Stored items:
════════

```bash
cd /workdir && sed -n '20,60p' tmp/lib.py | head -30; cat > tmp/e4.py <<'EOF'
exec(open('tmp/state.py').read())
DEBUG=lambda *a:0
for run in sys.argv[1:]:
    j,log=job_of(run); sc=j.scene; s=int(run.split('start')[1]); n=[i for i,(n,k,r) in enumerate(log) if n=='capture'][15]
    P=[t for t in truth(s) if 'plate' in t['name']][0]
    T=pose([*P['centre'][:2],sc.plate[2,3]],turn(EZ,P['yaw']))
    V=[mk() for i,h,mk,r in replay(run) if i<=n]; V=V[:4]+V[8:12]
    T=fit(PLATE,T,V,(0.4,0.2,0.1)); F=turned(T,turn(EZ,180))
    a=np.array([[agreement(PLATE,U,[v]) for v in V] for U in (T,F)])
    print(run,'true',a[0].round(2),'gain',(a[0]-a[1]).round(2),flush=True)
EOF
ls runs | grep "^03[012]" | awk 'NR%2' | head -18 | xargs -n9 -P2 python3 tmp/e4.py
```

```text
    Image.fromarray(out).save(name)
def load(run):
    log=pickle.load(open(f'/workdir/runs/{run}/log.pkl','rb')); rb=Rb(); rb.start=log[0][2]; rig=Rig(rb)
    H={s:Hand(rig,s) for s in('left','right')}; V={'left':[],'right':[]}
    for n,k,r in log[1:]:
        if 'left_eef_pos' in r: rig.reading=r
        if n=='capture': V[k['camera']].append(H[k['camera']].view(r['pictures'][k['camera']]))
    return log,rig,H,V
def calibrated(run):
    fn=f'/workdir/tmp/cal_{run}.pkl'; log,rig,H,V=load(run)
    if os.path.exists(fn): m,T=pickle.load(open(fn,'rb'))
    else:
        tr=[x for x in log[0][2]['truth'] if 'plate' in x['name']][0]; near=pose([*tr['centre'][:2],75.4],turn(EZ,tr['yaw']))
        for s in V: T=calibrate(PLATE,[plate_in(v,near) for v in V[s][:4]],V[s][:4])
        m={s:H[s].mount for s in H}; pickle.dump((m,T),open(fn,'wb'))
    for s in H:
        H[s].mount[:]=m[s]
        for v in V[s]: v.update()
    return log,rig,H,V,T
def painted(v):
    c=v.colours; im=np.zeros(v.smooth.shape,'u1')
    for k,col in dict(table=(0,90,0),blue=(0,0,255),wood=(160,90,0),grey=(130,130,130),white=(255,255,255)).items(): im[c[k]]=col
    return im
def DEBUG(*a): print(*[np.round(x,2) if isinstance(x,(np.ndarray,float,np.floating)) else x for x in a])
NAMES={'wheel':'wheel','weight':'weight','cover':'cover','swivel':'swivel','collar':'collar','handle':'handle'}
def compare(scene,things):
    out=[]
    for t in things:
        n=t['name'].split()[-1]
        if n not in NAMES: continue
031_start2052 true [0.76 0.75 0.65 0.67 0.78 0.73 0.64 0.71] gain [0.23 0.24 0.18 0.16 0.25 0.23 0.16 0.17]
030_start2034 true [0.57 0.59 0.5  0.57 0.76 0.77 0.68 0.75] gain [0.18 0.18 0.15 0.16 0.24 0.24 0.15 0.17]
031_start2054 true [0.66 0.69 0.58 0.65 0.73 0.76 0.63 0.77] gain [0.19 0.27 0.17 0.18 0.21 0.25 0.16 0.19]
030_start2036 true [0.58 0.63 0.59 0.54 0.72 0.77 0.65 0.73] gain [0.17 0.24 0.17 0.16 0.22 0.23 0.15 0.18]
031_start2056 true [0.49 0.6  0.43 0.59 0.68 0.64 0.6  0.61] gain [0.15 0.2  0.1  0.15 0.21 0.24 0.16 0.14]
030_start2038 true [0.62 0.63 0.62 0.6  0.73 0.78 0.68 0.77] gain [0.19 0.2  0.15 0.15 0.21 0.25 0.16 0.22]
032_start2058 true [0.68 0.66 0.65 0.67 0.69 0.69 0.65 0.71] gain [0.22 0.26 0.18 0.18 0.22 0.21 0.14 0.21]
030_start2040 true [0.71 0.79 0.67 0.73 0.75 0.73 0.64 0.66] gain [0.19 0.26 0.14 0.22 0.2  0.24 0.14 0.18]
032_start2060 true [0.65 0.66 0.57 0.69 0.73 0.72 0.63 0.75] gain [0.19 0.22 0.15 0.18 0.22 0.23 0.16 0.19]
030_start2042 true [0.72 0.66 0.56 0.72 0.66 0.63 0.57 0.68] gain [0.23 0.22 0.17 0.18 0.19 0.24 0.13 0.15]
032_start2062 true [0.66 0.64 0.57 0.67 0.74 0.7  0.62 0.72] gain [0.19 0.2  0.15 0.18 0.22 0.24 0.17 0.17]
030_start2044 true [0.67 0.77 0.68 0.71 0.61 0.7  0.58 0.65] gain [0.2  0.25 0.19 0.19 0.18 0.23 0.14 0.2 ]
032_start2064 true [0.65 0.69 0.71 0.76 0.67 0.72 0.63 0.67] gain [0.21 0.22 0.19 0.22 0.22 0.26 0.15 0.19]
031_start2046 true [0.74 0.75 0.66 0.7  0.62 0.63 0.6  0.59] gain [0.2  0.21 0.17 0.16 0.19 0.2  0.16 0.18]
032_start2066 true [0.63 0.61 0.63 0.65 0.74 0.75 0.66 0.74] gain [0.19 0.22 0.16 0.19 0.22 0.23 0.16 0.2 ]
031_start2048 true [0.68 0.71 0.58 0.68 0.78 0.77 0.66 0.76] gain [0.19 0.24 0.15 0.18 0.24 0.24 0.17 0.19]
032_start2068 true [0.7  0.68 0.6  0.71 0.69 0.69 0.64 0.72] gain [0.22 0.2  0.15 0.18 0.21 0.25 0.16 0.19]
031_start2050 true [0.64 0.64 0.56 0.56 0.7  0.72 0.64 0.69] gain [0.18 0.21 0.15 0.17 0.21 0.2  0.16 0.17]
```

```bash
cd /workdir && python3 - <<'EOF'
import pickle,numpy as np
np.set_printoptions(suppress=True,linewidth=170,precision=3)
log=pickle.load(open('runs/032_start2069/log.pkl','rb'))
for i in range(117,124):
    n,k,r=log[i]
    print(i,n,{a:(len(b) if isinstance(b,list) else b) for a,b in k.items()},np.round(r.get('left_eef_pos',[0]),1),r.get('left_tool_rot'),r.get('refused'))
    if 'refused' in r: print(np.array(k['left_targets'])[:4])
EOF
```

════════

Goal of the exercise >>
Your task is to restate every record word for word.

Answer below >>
```bash
cd /workdir && sed -n '20,60p' tmp/lib.py | head -30; cat > tmp/e4.py <<'EOF'
exec(open('tmp/state.py').read())
DEBUG=lambda *a:0
for run in sys.argv[1:]:
    j,log=job_of(run); sc=j.scene; s=int(run.split('start')[1]); n=[i for i,(n,k,r) in enumerate(log) if n=='capture'][15]
    P=[t for t in truth(s) if 'plate' in t['name']][0]
    T=pose([*P['centre'][:2],sc.plate[2,3]],turn(EZ,P['yaw']))
    V=[mk() for i,h,mk,r in replay(run) if i<=n]; V=V[:4]+V[8:12]
    T=fit(PLATE,T,V,(0.4,0.2,0.1)); F=turned(T,turn(EZ,180))
    a=np.array([[agreement(PLATE,U,[v]) for v in V] for U in (T,F)])
    print(run,'true',a[0].round(2),'gain',(a[0]-a[1]).round(2),flush=True)
EOF
ls runs | grep "^03[012]" | awk 'NR%2' | head -18 | xargs -n9 -P2 python3 tmp/e4.py
```

```text
    Image.fromarray(out).save(name)
def load(run):
    log=pickle.load(open(f'/workdir/runs/{run}/log.pkl','rb')); rb=Rb(); rb.start=log[0][2]; rig=Rig(rb)
    H={s:Hand(rig,s) for s in('left','right')}; V={'left':[],'right':[]}
    for n,k,r in log[1:]:
        if 'left_eef_pos' in r: rig.reading=r
        if n=='capture': V[k['camera']].append(H[k['camera']].view(r['pictures'][k['camera']]))
    return log,rig,H,V
def calibrated(run):
    fn=f'/workdir/tmp/cal_{run}.pkl'; log,rig,H,V=load(run)
    if os.path.exists(fn): m,T=pickle.load(open(fn,'rb'))
    else:
        tr=[x for x in log[0][2]['truth'] if 'plate' in x['name']][0]; near=pose([*tr['centre'][:2],75.4],turn(EZ,tr['yaw']))
        for s in V: T=calibrate(PLATE,[plate_in(v,near) for v in V[s][:4]],V[s][:4])
        m={s:H[s].mount for s in H}; pickle.dump((m,T),open(fn,'wb'))
    for s in H:
        H[s].mount[:]=m[s]
        for v in V[s]: v.update()
    return log,rig,H,V,T
def painted(v):
    c=v.colours; im=np.zeros(v.smooth.shape,'u1')
    for k,col in dict(table=(0,90,0),blue=(0,0,255),wood=(160,90,0),grey=(130,130,130),white=(255,255,255)).items(): im[c[k]]=col
    return im
def DEBUG(*a): print(*[np.round(x,2) if isinstance(x,(np.ndarray,float,np.floating)) else x for x in a])
NAMES={'wheel':'wheel','weight':'weight','cover':'cover','swivel':'swivel','collar':'collar','handle':'handle'}
def compare(scene,things):
    out=[]
    for t in things:
        n=t['name'].split()[-1]
        if n not in NAMES: continue
031_start2052 true [0.76 0.75 0.65 0.67 0.78 0.73 0.64 0.71] gain [0.23 0.24 0.18 0.16 0.25 0.23 0.16 0.17]
030_start2034 true [0.57 0.59 0.5  0.57 0.76 0.77 0.68 0.75] gain [0.18 0.18 0.15 0.16 0.24 0.24 0.15 0.17]
031_start2054 true [0.66 0.69 0.58 0.65 0.73 0.76 0.63 0.77] gain [0.19 0.27 0.17 0.18 0.21 0.25 0.16 0.19]
030_start2036 true [0.58 0.63 0.59 0.54 0.72 0.77 0.65 0.73] gain [0.17 0.24 0.17 0.16 0.22 0.23 0.15 0.18]
031_start2056 true [0.49 0.6  0.43 0.59 0.68 0.64 0.6  0.61] gain [0.15 0.2  0.1  0.15 0.21 0.24 0.16 0.14]
030_start2038 true [0.62 0.63 0.62 0.6  0.73 0.78 0.68 0.77] gain [0.19 0.2  0.15 0.15 0.21 0.25 0.16 0.22]
032_start2058 true [0.68 0.66 0.65 0.67 0.69 0.69 0.65 0.71] gain [0.22 0.26 0.18 0.18 0.22 0.21 0.14 0.21]
030_start2040 true [0.71 0.79 0.67 0.73 0.75 0.73 0.64 0.66] gain [0.19 0.26 0.14 0.22 0.2  0.24 0.14 0.18]
032_start2060 true [0.65 0.66 0.57 0.69 0.73 0.72 0.63 0.75] gain [0.19 0.22 0.15 0.18 0.22 0.23 0.16 0.19]
030_start2042 true [0.72 0.66 0.56 0.72 0.66 0.63 0.57 0.68] gain [0.23 0.22 0.17 0.18 0.19 0.24 0.13 0.15]
032_start2062 true [0.66 0.64 0.57 0.67 0.74 0.7  0.62 0.72] gain [0.19 0.2  0.15 0.18 0.22 0.24 0.17 0.17]
030_start2044 true [0.67 0.77 0.68 0.71 0.61 0.7  0.58 0.65] gain [0.2  0.25 0.19 0.19 0.18 0.23 0.14 0.2 ]
032_start2064 true [0.65 0.69 0.71 0.76 0.67 0.72 0.63 0.67] gain [0.21 0.22 0.19 0.22 0.22 0.26 0.15 0.19]
031_start2046 true [0.74 0.75 0.66 0.7  0.62 0.63 0.6  0.59] gain [0.2  0.21 0.17 0.16 0.19 0.2  0.16 0.18]
032_start2066 true [0.63 0.61 0.63 0.65 0.74 0.75 0.66 0.74] gain [0.19 0.22 0.16 0.19 0.22 0.23 0.16 0.2 ]
031_start2048 true [0.68 0.71 0.58 0.68 0.78 0.77 0.66 0.76] gain [0.19 0.24 0.15 0.18 0.24 0.24 0.17 0.19]
032_start2068 true [0.7  0.68 0.6  0.71 0.69 0.69 0.64 0.72] gain [0.22 0.2  0.15 0.18 0.21 0.25 0.16 0.19]
031_start2050 true [0.64 0.64 0.56 0.56 0.7  0.72 0.64 0.69] gain [0.18 0.21 0.15 0.17 0.21 0.2  0.16 0.17]
```

```bash
cd /workdir && python3 - <<'EOF'
import pickle,numpy as np
np.set_printoptions(suppress=True,linewidth=170,precision=3)
log=pickle.load(open('runs/032_start2069/log.pkl','rb'))
for i in range(117,124):
    n,k,r=log[i]
    print(i,n,{a:(len(b) if isinstance(b,list) else b) for a,b in k.items()},np.round(r.get('left_eef_pos',[0]),1),r.get('left_tool_rot'),r.get('refused'))
    if 'refused' in r: print(np.array(k['left_targets'])[:4])
EOF
```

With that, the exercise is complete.